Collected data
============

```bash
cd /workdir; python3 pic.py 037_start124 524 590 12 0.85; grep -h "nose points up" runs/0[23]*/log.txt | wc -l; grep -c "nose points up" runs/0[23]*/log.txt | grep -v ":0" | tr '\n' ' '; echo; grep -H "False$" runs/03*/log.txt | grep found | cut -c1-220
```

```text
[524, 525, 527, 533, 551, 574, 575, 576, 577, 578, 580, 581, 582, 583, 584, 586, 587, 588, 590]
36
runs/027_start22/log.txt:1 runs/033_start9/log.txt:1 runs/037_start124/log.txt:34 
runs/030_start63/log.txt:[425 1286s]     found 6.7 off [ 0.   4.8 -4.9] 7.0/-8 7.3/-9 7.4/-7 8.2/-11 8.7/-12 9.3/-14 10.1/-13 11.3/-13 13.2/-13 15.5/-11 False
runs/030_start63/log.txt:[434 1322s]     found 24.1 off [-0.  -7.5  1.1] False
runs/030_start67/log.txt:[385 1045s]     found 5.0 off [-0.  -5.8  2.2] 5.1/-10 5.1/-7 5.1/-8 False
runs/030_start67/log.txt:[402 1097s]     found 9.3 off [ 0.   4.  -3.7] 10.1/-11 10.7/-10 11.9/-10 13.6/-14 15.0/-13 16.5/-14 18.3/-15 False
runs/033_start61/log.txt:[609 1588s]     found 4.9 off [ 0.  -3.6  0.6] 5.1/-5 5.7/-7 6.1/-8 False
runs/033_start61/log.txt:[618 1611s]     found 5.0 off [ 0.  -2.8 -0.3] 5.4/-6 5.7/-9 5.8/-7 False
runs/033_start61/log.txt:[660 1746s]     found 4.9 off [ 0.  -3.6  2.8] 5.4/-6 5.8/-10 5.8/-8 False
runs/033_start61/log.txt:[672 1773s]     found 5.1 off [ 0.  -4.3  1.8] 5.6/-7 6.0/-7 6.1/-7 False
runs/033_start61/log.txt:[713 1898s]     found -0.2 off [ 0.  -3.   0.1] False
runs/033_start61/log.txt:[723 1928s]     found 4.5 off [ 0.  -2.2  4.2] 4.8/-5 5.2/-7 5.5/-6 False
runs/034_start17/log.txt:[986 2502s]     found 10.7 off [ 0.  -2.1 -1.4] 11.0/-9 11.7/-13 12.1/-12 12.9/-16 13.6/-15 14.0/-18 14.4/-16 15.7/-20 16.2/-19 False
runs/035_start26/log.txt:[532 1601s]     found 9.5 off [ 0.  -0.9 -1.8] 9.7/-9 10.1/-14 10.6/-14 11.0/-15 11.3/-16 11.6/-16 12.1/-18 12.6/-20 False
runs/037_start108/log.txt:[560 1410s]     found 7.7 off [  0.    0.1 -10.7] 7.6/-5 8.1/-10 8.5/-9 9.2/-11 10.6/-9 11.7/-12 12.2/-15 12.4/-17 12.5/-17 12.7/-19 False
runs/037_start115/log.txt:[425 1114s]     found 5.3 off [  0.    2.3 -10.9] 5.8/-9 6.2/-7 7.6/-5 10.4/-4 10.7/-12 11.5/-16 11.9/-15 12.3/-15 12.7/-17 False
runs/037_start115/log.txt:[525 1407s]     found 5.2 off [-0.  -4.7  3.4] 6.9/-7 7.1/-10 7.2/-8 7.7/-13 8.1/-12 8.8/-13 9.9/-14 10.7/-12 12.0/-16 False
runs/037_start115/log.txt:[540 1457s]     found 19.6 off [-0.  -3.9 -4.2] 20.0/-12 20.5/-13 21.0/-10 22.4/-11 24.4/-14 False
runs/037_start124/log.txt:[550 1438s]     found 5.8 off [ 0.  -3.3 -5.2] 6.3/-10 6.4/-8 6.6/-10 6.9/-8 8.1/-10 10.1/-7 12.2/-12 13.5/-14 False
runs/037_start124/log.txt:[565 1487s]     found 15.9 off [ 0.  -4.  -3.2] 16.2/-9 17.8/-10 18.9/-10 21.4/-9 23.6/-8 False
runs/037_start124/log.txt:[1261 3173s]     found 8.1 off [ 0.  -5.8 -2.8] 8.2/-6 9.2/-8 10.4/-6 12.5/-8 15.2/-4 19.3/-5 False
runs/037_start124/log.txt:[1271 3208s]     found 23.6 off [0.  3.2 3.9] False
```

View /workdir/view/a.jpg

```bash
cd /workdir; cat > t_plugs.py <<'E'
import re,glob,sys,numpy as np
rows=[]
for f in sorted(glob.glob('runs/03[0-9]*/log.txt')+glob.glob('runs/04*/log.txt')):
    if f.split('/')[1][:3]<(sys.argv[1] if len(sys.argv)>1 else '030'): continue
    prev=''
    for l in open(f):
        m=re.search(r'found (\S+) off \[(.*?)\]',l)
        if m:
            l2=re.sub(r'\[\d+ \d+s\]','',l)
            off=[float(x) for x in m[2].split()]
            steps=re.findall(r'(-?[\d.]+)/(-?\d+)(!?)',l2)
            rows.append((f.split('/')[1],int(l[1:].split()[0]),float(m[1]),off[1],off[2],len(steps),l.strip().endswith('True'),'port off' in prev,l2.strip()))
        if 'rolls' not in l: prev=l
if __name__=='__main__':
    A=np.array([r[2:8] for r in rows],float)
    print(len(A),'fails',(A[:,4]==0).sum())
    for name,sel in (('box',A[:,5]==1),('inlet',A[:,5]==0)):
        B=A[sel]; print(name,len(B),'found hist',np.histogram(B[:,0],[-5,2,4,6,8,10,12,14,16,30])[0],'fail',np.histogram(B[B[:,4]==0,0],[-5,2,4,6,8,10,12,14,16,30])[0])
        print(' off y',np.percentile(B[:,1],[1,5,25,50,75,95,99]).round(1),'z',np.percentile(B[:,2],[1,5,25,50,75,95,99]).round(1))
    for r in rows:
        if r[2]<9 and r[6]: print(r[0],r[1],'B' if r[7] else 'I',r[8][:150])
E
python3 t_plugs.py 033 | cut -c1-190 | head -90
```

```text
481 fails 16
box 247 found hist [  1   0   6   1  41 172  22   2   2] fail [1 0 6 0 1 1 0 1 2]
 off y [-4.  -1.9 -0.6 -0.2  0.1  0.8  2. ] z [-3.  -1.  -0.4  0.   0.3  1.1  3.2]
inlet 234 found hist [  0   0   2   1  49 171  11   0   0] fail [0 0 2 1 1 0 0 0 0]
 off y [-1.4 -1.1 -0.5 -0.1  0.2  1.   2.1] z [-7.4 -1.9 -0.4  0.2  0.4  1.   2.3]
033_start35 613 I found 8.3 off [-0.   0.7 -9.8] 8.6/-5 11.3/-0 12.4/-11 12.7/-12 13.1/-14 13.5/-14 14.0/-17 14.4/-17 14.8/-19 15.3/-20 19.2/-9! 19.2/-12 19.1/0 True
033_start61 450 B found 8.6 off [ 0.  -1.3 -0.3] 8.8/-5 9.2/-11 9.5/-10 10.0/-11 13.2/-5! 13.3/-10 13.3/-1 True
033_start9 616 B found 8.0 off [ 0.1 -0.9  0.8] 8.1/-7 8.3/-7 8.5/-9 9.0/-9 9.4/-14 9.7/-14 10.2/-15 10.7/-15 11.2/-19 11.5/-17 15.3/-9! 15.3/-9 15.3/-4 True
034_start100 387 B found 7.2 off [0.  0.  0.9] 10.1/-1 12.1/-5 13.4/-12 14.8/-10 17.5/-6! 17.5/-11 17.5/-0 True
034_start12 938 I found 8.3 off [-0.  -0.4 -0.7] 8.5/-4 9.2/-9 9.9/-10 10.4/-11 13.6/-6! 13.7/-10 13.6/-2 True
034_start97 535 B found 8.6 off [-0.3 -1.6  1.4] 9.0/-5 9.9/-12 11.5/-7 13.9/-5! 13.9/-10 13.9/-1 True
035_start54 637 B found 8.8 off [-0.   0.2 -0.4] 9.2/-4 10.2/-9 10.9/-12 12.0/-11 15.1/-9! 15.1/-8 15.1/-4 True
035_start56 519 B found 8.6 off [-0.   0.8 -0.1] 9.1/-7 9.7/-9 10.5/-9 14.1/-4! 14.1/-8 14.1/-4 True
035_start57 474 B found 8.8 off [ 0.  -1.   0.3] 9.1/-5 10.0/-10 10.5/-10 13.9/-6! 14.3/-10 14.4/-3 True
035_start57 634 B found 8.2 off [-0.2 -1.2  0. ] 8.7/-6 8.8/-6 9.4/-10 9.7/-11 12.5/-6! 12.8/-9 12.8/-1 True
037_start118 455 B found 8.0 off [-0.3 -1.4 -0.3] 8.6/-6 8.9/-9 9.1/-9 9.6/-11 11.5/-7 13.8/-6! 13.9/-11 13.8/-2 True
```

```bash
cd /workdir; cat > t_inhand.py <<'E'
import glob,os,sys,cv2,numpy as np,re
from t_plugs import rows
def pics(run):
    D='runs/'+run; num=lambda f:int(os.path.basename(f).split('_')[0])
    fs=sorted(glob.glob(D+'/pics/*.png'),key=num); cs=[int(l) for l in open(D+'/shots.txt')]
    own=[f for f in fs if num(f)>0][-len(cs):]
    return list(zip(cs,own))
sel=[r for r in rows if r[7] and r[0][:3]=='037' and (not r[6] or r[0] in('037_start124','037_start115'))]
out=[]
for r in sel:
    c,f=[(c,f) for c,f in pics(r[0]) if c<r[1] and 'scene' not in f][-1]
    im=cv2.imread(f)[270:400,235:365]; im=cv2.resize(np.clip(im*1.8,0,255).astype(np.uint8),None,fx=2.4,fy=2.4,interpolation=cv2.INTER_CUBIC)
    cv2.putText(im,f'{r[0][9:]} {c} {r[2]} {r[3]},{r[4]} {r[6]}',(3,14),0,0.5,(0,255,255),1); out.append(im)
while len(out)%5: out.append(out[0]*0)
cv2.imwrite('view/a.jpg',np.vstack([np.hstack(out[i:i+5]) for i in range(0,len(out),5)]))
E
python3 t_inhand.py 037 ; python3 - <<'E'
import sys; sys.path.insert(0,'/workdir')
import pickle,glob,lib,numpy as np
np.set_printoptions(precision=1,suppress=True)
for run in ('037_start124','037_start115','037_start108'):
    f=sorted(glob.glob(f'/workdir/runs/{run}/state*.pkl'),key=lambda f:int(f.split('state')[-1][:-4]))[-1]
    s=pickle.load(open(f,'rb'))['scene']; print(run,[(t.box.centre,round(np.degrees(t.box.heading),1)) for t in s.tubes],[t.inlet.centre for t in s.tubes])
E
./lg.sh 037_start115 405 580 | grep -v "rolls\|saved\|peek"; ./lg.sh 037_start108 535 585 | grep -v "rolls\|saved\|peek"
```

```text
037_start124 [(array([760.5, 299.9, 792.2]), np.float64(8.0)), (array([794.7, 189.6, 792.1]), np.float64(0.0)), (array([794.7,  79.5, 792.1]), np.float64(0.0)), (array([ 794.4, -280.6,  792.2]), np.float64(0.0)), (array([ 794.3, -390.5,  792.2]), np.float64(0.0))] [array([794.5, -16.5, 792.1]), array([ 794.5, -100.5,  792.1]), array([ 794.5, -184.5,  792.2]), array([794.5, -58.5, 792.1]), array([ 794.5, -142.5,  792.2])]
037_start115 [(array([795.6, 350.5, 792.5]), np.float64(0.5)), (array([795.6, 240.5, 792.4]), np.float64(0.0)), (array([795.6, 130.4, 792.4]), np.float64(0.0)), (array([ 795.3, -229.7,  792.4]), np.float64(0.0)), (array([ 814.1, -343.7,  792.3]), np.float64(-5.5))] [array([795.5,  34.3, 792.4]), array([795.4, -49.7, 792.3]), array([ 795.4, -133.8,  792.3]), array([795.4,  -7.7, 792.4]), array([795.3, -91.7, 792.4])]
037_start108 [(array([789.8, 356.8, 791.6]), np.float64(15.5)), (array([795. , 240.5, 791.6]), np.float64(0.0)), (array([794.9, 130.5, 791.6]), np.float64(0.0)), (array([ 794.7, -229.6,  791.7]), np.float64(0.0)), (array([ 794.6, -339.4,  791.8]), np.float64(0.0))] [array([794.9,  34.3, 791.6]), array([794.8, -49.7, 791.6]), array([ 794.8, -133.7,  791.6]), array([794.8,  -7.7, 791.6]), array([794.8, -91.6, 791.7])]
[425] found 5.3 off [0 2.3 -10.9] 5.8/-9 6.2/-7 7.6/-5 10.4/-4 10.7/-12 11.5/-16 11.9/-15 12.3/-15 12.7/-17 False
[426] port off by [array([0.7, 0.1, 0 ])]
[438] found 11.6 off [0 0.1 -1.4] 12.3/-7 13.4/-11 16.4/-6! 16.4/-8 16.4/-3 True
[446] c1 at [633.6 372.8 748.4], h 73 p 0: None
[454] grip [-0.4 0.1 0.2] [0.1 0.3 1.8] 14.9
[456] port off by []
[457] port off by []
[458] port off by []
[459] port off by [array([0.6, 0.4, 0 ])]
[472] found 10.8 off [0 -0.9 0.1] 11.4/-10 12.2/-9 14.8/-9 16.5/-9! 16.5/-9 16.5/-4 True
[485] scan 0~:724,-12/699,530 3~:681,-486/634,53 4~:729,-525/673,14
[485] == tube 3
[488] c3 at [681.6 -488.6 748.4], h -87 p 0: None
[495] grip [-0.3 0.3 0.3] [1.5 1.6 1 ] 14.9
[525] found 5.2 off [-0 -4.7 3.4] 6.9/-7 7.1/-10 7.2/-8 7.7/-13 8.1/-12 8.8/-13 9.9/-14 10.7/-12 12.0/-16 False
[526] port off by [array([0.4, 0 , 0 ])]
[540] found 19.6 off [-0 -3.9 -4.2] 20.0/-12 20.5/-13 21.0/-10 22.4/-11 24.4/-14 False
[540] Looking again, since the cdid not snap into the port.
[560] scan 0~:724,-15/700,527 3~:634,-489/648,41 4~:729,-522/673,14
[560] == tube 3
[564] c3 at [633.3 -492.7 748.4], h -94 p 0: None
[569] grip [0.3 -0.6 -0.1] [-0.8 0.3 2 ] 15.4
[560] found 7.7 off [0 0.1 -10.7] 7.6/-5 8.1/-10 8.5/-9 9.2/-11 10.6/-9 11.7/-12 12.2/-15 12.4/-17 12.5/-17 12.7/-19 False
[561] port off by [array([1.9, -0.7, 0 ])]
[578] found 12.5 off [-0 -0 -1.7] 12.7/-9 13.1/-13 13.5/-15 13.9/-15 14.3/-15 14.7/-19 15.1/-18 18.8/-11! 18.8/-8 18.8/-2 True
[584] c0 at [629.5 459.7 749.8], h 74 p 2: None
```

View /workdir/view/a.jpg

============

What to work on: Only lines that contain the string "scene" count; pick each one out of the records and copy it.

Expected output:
    c,f=[(c,f) for c,f in pics(r[0]) if c<r[1] and 'scene' not in f][-1]
    s=pickle.load(open(f,'rb'))['scene']; print(run,[(t.box.centre,round(np.degrees(t.box.heading),1)) for t in s.tubes],[t.inlet.centre for t in s.tubes])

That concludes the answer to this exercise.